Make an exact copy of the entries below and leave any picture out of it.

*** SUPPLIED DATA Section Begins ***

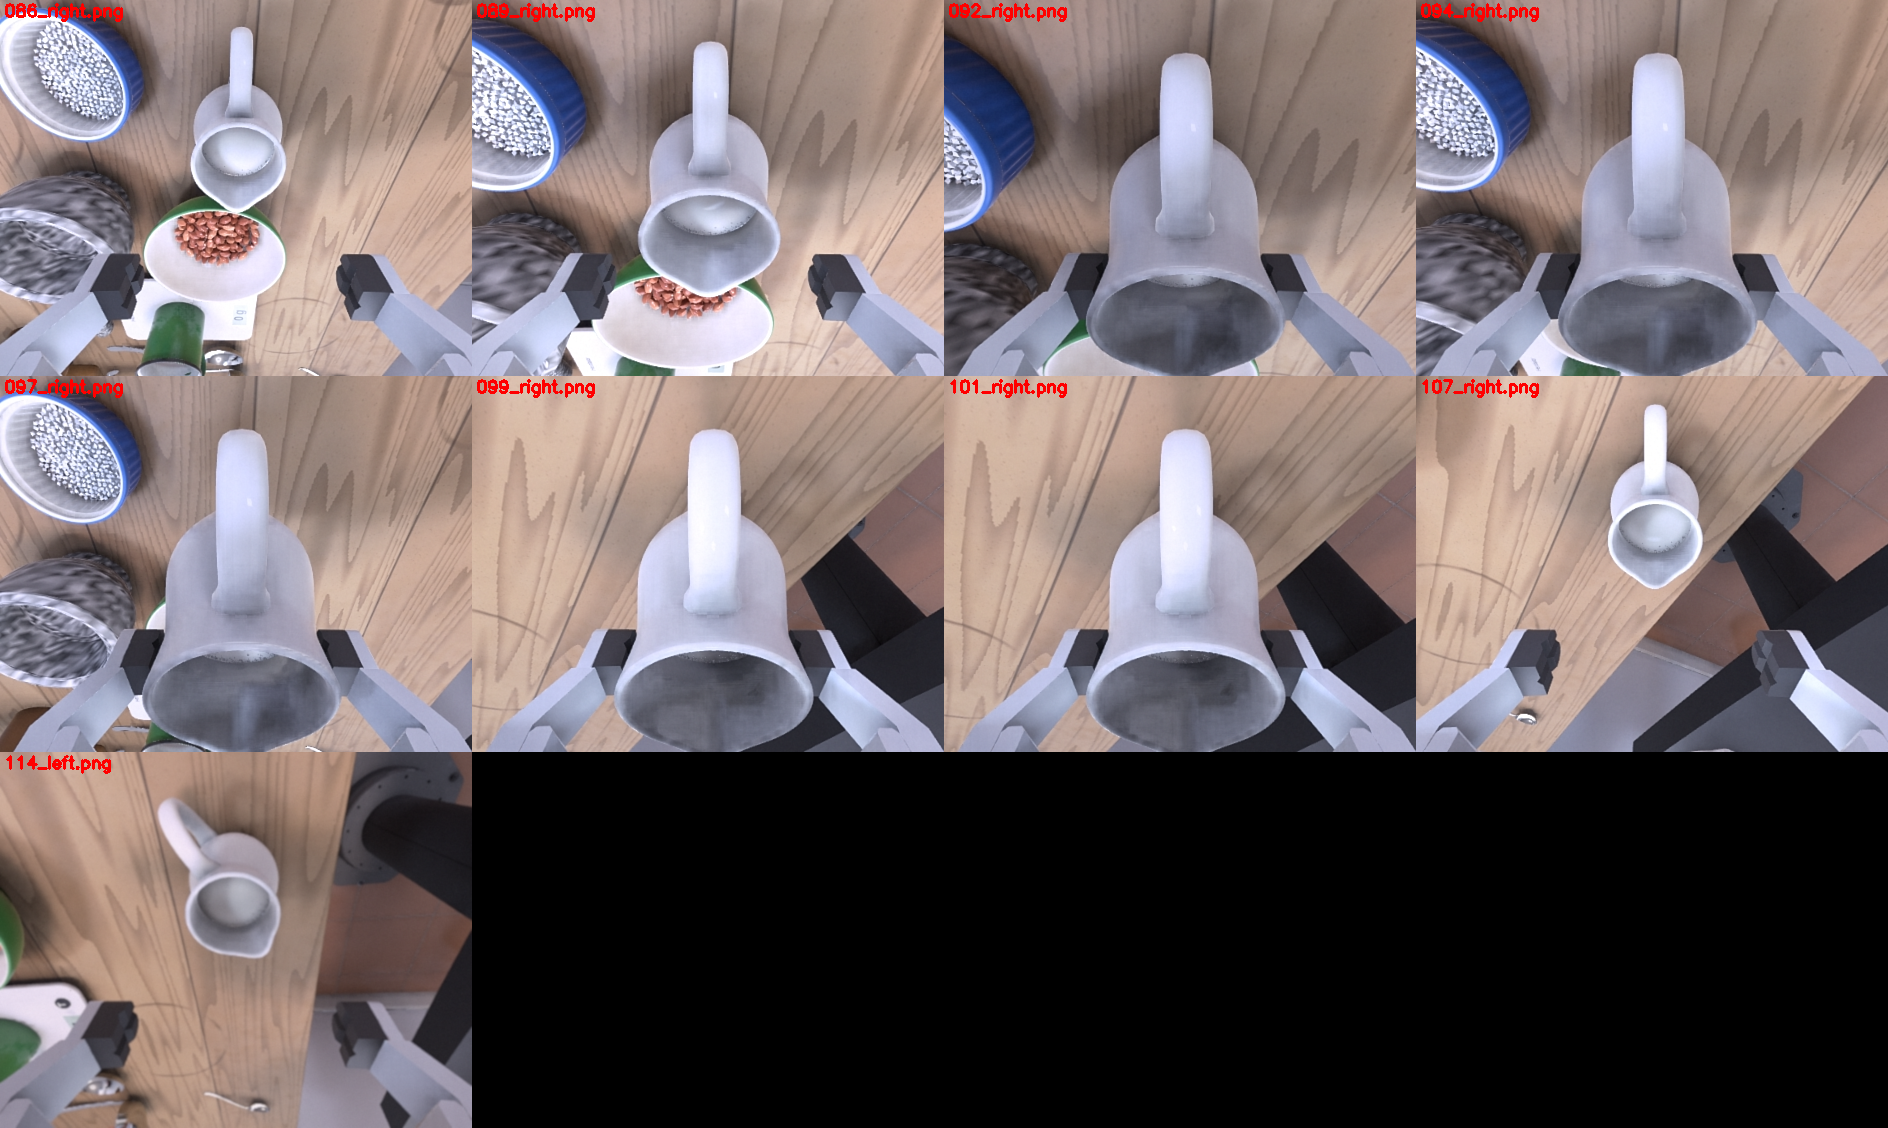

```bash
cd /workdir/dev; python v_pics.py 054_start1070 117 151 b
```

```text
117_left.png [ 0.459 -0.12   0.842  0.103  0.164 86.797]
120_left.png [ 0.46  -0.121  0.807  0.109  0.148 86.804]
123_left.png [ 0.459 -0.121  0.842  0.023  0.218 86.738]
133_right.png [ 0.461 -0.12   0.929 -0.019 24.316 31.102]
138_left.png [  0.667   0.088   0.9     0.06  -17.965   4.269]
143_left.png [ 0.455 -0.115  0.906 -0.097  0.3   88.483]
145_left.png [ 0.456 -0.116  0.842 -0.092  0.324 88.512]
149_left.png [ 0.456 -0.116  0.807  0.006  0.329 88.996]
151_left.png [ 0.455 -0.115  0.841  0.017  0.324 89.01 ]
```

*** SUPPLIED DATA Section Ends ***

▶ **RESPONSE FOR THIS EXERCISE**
```bash
cd /workdir/dev; python v_pics.py 054_start1070 117 151 b
```

```text
117_left.png [ 0.459 -0.12   0.842  0.103  0.164 86.797]
120_left.png [ 0.46  -0.121  0.807  0.109  0.148 86.804]
123_left.png [ 0.459 -0.121  0.842  0.023  0.218 86.738]
133_right.png [ 0.461 -0.12   0.929 -0.019 24.316 31.102]
138_left.png [  0.667   0.088   0.9     0.06  -17.965   4.269]
143_left.png [ 0.455 -0.115  0.906 -0.097  0.3   88.483]
145_left.png [ 0.456 -0.116  0.842 -0.092  0.324 88.512]
149_left.png [ 0.456 -0.116  0.807  0.006  0.329 88.996]
151_left.png [ 0.455 -0.115  0.841  0.017  0.324 89.01 ]
```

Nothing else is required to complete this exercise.